Huron East Council pulls ice from arenas
BY SHAWN LOUGHLIN
While Huron East Council’s decision to remove the ice from its two community centres was disappointing for both councillors and user groups, most agree it was the right thing to do.
While council was due to discuss the move at its Jan. 19 meeting, when the provincial government announced the extension of its stay-at-home order and province-wide lockdown, several councillors took the opportunity to raise the subject at a recent committee meeting.

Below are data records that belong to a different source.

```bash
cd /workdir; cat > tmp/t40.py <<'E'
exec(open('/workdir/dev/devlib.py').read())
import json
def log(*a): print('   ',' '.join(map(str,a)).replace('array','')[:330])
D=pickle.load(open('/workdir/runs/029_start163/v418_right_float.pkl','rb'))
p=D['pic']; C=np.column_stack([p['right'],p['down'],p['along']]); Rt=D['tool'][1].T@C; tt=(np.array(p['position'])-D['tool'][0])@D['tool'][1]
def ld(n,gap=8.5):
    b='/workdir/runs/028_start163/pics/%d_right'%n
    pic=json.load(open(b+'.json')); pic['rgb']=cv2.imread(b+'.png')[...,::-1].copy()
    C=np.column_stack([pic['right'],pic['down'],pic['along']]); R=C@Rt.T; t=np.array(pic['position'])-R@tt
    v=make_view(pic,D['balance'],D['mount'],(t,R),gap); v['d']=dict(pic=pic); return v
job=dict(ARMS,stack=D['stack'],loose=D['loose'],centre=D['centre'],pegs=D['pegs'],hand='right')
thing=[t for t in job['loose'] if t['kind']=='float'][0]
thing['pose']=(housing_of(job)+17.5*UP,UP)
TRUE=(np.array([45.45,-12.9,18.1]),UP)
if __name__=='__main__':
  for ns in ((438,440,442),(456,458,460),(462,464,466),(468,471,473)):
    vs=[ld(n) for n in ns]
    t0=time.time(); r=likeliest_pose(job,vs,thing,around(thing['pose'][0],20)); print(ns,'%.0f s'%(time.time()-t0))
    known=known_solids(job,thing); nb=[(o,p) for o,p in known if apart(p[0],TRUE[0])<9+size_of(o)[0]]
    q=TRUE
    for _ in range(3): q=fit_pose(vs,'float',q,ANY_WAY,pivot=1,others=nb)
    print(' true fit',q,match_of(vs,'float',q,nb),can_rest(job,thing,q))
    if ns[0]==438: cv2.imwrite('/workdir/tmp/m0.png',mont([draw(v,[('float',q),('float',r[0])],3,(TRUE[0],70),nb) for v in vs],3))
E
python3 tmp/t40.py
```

The municipality’s water and sewer committee had met prior to the Jan. 19 meeting and, with five councillors in attendance, they discussed the issue, making the decision to remove the ice from community centres in Brussels and Seaforth.
Mayor Bernie MacLellan said at council’s Jan. 19 meeting, which was held virtually via Zoom, that after the decision to remove the ice was made, news quickly circulated on Facebook before some user groups could be officially notified.
In speaking with a representative of the Seaforth Minor Hockey Association, MacLellan said the representative was not happy, but understood the municipality’s decision. Despite no activities in the centres during the lockdown, simply keeping the ice cold enough was costing the municipality approximately $500 per day, MacLellan said.
Before the final decision had been made, the association had sent a letter to Huron East Council requesting that council retract any decision that would remove the ice from local community centres.
“We are requesting you retract... your decision to remove the ice Jan. 18 and have open dialogue with ourselves and the other user groups,” stated a letter written by the Seaforth Minor Hockey Executive. “We have 120 kids that are currently stuck at home and we would appreciate the opportunity to hopefully continue their season in February.”
The letter also stated that because many of the area’s young hockey players had already gone over 10 months without being able to play organized hockey, another two-and-a-half weeks wouldn’t have made a huge impact.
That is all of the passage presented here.